Caryn: Ok we have just a couple minutes left, and I wanted to talk about a couple of things. Number one I want to
invite you to visit my website www.responsibleeatingandliving.com it’s a brand new non-profit that I launched a little over a month ago, and I’ve got a couple of blog entries that I invite you to read. Most recently I posted a letter I sent to Hilton Hotels.

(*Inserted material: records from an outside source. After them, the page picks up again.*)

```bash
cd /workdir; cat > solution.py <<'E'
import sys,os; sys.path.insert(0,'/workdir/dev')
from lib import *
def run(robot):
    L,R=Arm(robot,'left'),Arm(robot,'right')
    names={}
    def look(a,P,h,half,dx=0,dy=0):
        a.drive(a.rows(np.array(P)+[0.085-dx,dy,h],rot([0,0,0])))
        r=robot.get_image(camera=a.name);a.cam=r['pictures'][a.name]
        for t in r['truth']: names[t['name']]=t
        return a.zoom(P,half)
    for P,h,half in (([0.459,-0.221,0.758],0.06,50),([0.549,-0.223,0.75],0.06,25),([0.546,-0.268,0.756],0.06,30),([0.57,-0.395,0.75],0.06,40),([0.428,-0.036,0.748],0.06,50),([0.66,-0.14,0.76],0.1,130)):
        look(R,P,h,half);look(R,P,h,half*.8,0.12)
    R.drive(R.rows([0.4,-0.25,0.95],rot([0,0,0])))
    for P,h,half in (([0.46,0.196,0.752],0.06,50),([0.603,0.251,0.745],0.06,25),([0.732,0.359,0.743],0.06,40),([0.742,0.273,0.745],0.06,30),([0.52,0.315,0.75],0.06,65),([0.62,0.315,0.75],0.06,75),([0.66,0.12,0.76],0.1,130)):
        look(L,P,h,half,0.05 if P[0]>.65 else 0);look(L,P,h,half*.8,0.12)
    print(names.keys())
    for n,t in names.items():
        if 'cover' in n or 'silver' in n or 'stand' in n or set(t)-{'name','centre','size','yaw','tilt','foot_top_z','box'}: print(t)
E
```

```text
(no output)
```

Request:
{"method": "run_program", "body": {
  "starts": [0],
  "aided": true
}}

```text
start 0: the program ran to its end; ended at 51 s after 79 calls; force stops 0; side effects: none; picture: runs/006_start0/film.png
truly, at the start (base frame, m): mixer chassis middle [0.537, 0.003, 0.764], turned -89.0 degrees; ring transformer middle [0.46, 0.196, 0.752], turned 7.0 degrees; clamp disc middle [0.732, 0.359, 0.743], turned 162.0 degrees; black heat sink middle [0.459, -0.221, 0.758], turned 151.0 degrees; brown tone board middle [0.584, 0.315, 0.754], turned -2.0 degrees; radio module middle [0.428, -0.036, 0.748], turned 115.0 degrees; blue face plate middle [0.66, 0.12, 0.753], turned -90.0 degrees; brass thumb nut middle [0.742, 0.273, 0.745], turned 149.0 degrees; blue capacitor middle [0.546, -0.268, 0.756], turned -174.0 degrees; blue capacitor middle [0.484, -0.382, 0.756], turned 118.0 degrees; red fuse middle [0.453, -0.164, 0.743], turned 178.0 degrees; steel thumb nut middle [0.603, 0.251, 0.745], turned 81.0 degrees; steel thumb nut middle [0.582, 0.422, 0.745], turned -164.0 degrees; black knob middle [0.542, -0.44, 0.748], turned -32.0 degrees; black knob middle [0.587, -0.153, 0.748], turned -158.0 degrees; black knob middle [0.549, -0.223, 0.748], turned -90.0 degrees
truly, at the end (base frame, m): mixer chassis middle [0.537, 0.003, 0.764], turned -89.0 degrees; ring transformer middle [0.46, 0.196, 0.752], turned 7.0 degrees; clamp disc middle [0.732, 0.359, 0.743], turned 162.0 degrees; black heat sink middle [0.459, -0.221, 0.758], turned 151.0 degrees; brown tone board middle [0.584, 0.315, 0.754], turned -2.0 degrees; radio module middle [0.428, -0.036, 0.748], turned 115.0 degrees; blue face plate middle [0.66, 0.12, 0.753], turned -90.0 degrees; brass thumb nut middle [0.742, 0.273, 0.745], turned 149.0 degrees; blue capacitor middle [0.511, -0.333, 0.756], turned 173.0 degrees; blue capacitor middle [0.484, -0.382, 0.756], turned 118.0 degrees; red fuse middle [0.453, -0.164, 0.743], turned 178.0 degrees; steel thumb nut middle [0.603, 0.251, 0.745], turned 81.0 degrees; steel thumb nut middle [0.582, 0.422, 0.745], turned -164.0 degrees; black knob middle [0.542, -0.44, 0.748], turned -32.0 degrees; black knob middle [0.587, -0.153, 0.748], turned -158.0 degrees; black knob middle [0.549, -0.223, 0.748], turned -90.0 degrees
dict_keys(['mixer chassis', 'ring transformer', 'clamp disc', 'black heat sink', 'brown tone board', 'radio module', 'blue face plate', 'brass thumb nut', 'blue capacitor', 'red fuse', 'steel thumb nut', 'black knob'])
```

I was at one of their Hampton Inn suites recently and talk about their complementary breakfast. Because although it’s great when people offer all kinds of free food and it’s certainly nice when you’re at a hotel, when you get up
in the morning and have a free buffet. What’s not so nice is when the food is not healthy food. When it’s all refined sugary
products, and you can’t find non-dairy milks, no soy milks, there’s non-dairy creamers which are filled with hydrogenated oils. Everything
has high fructose corn syrup in it. The peanut butter isn’t just peanuts, it’s high fructose corn syrup, and other unnatural ingredients. This is when a free breakfast really isn’t free. There’s too many prices involved, devastation to the environment, cruelty to the animals, and this food is not healthy to eat. And so I’m hoping that Hilton takes notice to my letter, and I invite you to read it, and please do the same. Write the businesses that you frequent, if they are not doing things the way you think they should be.
Ok well thank you very much. I think this has been a really interesting show with Mia Mcdonald of A Brighter Green, and Lois Dieterly with Sinfully Vegan. I’m Caryn Hartglass, you’ve been listening to It’s All About Food, have a delicious week.